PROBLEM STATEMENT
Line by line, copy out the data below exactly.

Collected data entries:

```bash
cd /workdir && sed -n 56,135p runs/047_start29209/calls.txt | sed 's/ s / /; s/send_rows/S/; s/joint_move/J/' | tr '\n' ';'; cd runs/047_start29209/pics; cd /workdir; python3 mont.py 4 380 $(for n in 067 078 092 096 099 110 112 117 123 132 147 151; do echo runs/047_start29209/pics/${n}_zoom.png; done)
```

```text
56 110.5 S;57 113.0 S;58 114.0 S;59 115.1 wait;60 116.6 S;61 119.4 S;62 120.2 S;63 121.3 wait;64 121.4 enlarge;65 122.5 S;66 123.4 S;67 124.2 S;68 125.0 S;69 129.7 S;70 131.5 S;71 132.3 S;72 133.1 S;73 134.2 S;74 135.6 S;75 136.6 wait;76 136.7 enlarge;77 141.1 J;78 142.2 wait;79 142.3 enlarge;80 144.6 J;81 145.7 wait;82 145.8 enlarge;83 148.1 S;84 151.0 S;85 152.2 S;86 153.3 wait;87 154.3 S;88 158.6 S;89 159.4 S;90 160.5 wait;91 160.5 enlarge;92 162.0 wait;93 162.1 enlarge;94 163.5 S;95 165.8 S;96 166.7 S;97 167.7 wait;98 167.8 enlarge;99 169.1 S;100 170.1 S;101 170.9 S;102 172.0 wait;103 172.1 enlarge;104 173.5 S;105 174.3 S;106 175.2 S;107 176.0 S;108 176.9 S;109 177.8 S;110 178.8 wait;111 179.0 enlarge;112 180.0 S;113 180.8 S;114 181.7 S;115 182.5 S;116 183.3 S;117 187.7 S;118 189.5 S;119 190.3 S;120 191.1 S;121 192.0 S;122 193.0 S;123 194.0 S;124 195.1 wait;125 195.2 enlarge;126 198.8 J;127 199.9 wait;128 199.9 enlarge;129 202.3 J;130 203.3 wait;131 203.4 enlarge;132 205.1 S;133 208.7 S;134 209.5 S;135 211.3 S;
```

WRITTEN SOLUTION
```bash
cd /workdir && sed -n 56,135p runs/047_start29209/calls.txt | sed 's/ s / /; s/send_rows/S/; s/joint_move/J/' | tr '\n' ';'; cd runs/047_start29209/pics; cd /workdir; python3 mont.py 4 380 $(for n in 067 078 092 096 099 110 112 117 123 132 147 151; do echo runs/047_start29209/pics/${n}_zoom.png; done)
```

```text
56 110.5 S;57 113.0 S;58 114.0 S;59 115.1 wait;60 116.6 S;61 119.4 S;62 120.2 S;63 121.3 wait;64 121.4 enlarge;65 122.5 S;66 123.4 S;67 124.2 S;68 125.0 S;69 129.7 S;70 131.5 S;71 132.3 S;72 133.1 S;73 134.2 S;74 135.6 S;75 136.6 wait;76 136.7 enlarge;77 141.1 J;78 142.2 wait;79 142.3 enlarge;80 144.6 J;81 145.7 wait;82 145.8 enlarge;83 148.1 S;84 151.0 S;85 152.2 S;86 153.3 wait;87 154.3 S;88 158.6 S;89 159.4 S;90 160.5 wait;91 160.5 enlarge;92 162.0 wait;93 162.1 enlarge;94 163.5 S;95 165.8 S;96 166.7 S;97 167.7 wait;98 167.8 enlarge;99 169.1 S;100 170.1 S;101 170.9 S;102 172.0 wait;103 172.1 enlarge;104 173.5 S;105 174.3 S;106 175.2 S;107 176.0 S;108 176.9 S;109 177.8 S;110 178.8 wait;111 179.0 enlarge;112 180.0 S;113 180.8 S;114 181.7 S;115 182.5 S;116 183.3 S;117 187.7 S;118 189.5 S;119 190.3 S;120 191.1 S;121 192.0 S;122 193.0 S;123 194.0 S;124 195.1 wait;125 195.2 enlarge;126 198.8 J;127 199.9 wait;128 199.9 enlarge;129 202.3 J;130 203.3 wait;131 203.4 enlarge;132 205.1 S;133 208.7 S;134 209.5 S;135 211.3 S;
```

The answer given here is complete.